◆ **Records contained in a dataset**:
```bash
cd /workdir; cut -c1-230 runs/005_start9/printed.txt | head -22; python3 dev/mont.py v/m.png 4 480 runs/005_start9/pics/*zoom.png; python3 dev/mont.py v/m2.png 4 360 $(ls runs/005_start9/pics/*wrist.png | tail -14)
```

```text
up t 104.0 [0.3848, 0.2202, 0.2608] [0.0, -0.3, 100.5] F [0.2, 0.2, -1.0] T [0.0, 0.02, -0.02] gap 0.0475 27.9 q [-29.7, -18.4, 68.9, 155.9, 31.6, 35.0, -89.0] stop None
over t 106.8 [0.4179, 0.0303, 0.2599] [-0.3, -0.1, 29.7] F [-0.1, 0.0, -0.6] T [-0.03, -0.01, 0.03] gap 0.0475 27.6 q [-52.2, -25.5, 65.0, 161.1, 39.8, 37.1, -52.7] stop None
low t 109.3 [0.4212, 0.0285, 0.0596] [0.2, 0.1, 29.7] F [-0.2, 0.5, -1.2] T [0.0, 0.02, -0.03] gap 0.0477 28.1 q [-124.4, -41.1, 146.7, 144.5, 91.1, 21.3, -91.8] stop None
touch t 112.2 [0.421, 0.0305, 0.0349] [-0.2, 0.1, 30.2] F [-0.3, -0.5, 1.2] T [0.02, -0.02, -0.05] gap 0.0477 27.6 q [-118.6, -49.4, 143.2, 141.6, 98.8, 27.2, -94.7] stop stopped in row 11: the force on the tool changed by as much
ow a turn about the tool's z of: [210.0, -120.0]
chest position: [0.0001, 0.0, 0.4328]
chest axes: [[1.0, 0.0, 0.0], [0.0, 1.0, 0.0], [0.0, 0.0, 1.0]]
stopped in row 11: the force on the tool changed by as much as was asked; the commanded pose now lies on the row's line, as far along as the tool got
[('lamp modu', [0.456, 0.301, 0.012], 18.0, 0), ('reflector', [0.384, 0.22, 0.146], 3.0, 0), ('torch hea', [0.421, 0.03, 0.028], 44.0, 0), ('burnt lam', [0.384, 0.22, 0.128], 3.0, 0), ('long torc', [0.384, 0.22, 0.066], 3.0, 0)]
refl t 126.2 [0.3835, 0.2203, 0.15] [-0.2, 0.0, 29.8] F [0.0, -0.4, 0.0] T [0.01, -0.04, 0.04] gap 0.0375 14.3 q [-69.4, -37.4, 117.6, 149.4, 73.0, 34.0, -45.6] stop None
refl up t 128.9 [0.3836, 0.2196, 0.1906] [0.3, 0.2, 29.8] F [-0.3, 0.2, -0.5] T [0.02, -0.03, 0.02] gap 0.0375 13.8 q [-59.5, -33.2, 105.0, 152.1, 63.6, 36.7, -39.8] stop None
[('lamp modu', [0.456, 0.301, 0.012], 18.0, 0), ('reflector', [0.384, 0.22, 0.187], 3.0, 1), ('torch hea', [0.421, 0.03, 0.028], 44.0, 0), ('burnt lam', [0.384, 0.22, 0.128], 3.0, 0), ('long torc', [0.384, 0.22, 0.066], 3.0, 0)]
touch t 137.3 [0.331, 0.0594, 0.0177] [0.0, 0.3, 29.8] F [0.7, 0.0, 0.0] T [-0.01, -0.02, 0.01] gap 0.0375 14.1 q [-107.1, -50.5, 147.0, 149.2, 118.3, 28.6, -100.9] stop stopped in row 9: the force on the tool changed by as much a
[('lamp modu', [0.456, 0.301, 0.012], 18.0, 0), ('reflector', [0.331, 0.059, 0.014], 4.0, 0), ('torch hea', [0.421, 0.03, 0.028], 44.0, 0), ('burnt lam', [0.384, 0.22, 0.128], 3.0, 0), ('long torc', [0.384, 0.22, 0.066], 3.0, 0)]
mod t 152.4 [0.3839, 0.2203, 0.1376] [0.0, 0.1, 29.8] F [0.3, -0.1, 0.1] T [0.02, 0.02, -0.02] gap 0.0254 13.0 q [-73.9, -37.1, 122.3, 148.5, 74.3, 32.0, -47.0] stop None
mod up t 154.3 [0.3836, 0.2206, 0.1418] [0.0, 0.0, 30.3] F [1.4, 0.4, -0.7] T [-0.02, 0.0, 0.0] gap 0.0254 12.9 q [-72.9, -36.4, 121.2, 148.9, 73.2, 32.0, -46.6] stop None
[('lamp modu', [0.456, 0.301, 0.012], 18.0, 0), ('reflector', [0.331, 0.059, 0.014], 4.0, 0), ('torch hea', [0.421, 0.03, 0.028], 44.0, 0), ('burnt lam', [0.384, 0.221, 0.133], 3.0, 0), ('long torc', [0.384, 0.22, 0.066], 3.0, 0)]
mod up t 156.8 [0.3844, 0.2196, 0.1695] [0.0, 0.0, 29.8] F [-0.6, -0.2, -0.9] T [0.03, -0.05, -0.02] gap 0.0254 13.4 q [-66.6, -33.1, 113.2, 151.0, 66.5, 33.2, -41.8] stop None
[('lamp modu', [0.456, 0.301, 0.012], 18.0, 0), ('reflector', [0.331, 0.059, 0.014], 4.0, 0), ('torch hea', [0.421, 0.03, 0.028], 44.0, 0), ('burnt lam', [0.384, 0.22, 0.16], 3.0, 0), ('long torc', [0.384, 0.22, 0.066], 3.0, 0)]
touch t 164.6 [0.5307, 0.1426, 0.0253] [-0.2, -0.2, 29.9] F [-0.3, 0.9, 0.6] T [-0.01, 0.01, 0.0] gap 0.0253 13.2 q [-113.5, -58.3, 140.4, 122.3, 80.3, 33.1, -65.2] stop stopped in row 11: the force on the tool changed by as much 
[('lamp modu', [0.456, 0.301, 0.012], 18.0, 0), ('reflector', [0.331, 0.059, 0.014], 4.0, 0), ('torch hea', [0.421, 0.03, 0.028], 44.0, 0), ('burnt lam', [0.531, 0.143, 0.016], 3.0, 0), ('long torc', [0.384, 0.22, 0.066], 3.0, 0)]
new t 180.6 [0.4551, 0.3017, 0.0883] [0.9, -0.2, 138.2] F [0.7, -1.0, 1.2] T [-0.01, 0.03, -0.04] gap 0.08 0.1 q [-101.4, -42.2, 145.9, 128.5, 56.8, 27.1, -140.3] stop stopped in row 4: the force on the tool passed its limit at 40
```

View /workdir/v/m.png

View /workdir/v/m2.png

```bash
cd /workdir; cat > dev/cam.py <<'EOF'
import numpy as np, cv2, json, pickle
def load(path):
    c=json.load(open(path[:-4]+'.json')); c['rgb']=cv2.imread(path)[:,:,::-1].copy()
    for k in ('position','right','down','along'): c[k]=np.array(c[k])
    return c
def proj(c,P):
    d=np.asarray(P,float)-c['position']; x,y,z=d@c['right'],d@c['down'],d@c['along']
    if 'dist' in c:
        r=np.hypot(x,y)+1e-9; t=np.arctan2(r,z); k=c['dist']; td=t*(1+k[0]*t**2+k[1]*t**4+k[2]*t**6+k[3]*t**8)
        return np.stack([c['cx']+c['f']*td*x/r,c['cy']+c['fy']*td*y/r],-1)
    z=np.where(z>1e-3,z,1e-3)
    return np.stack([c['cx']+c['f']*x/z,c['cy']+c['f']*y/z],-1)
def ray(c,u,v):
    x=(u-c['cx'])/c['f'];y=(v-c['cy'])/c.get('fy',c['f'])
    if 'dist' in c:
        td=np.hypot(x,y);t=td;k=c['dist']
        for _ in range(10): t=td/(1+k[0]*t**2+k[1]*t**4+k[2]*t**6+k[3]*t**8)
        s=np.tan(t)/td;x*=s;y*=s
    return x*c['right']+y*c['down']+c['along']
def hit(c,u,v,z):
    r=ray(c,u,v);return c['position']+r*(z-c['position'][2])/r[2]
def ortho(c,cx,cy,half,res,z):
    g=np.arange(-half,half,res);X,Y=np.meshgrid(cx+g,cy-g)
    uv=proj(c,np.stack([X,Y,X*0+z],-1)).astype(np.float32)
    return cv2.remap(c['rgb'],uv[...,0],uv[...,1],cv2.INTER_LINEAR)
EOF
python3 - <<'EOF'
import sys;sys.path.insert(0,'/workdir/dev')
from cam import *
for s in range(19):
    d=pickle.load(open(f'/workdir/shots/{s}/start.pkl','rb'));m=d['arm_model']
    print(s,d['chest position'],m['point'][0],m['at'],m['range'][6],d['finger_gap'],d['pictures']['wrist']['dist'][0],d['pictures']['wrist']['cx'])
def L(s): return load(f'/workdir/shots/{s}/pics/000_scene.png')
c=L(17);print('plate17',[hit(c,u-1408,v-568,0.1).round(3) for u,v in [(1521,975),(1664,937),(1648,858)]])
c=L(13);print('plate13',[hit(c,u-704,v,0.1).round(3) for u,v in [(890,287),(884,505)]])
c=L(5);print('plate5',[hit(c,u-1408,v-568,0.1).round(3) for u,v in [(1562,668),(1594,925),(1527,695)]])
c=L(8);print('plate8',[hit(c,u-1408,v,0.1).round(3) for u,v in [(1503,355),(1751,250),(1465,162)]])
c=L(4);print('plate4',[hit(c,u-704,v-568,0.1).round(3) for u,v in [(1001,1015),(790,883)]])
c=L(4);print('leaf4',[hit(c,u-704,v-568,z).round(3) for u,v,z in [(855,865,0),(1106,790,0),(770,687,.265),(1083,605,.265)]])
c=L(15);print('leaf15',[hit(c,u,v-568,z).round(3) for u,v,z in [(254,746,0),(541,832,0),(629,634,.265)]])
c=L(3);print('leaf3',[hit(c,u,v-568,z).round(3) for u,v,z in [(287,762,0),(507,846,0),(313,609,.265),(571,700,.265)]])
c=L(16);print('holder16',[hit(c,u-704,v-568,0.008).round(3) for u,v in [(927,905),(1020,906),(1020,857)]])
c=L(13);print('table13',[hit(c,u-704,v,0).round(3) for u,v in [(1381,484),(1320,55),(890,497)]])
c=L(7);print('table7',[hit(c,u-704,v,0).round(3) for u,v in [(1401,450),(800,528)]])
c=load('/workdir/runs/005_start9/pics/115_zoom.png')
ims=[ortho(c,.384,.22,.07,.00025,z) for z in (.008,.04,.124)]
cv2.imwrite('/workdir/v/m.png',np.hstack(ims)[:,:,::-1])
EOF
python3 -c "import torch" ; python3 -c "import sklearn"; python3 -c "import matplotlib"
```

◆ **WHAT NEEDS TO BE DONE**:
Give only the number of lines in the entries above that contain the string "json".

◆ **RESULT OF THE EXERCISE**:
2